A principal decorrência da Conferência de Estocolmo foi servir de precursora para os debates políticos acerca das preocupações com o meio ambiente, bem como firmar a responsabilidade dos Estados pelas atividades desenvolvidas em seu território, para que estas não afetassem os territórios vizinhos.

Outra Conferência relevante ocorreu no Rio de Janeiro no ano de 1992, sendo denominada de Conferência das Nações Unidas sobre o Meio Ambiente e Desenvolvimento, que contou com a participação de 178 países, da qual resultou a Agenda 21, formada por 27 princípios que buscam a cooperação internacional para a proteção ambiental, através da criação por parte de cada Estado de normas ambientais, assim como pela tomada de consciência dos governos de que é necessária a criação de instituições para a proteção ambiental, bem como de construção de parcerias com a sociedade civil, o que já acontece em vários países através das ONGs (Organizações Não- Governamentais). Apesar de a Agenda 21 não ter a força jurídica de um tratado ou convenção, regidos pelo Direito Internacional, ela foi um compromisso político assumido pelos países no sentido da adoção de mecanismos de fomento ao desenvolvimento sustentável, ou seja, do uso racional e moderado dos recursos naturais junto às atividades industriais.

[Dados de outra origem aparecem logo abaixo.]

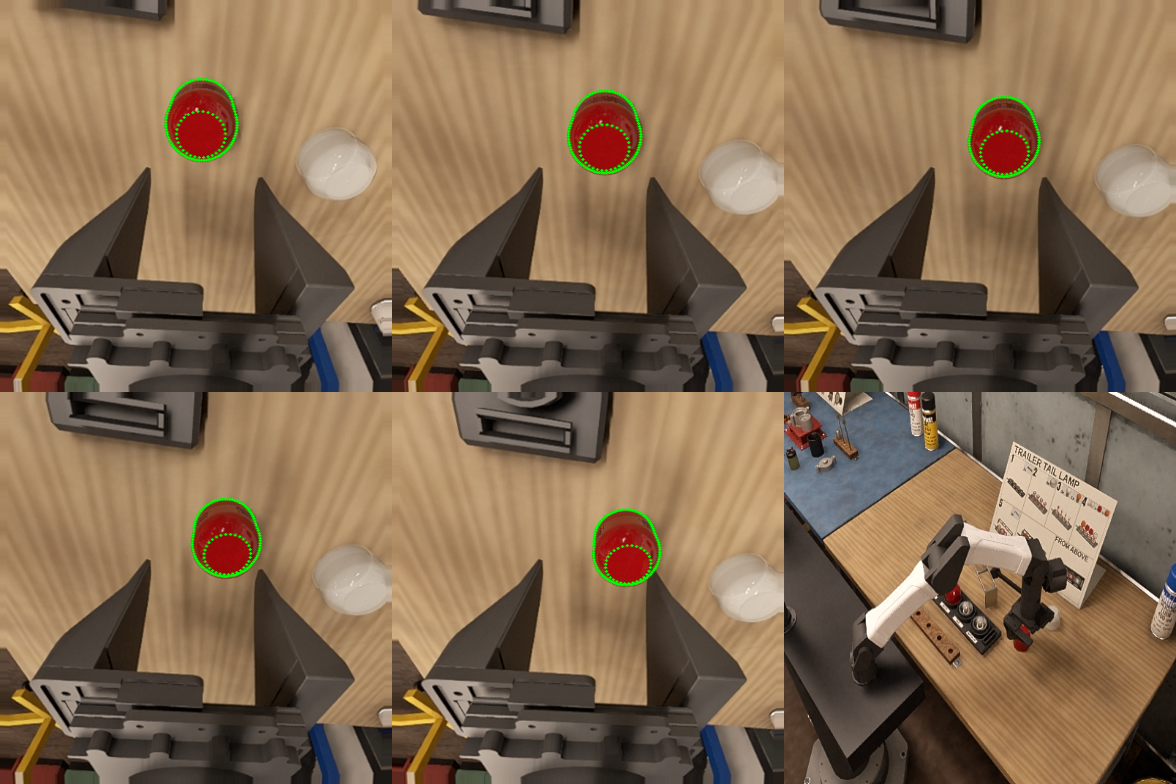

Após essas conferências aconteceram outras, sendo importante destacar a realizada no Japão no ano de 1997, na cidade de Kyoto, cujo desdobramento foi o Protocolo de Kyoto, que estabelecia a redução das emissões de gases tóxicos que provocam o efeito estufa. Em cada uma das

conferências sobre o meio ambiente os países que delas participam reafirmam o compromisso político de preservarem o meio ambiente, o que necessita da implementação administrativa por parte de cada Estado, e que acontece no Brasil desde o ano de 1981, ocasião em que foi promulgado o Plano Nacional de Meio Ambiente (PNMA).

Com a promulgação da Constituição Federal de 1988, novamente veio à tona a questão ambiental, com uma proteção mais expressiva, uma vez que o meio ambiente foi previsto nos capítulos referentes aos direitos fundamentais e da ordem econômica, sendo certo que, por ter sido consagrado como direito fundamental, sua amplitude acaba ultrapassando a de outros direitos, o que será tratado com maior vagar no próximo capítulo. Uma das formas de a proteção ambiental se efetivar é através do licenciamento ambiental, necessário para a implementação de atividades potencial ou efetivamente poluidoras, que exigem atualmente a chancela do Estado através das licenças ambientais, o que também será analisado de forma adequada no capítulo 3.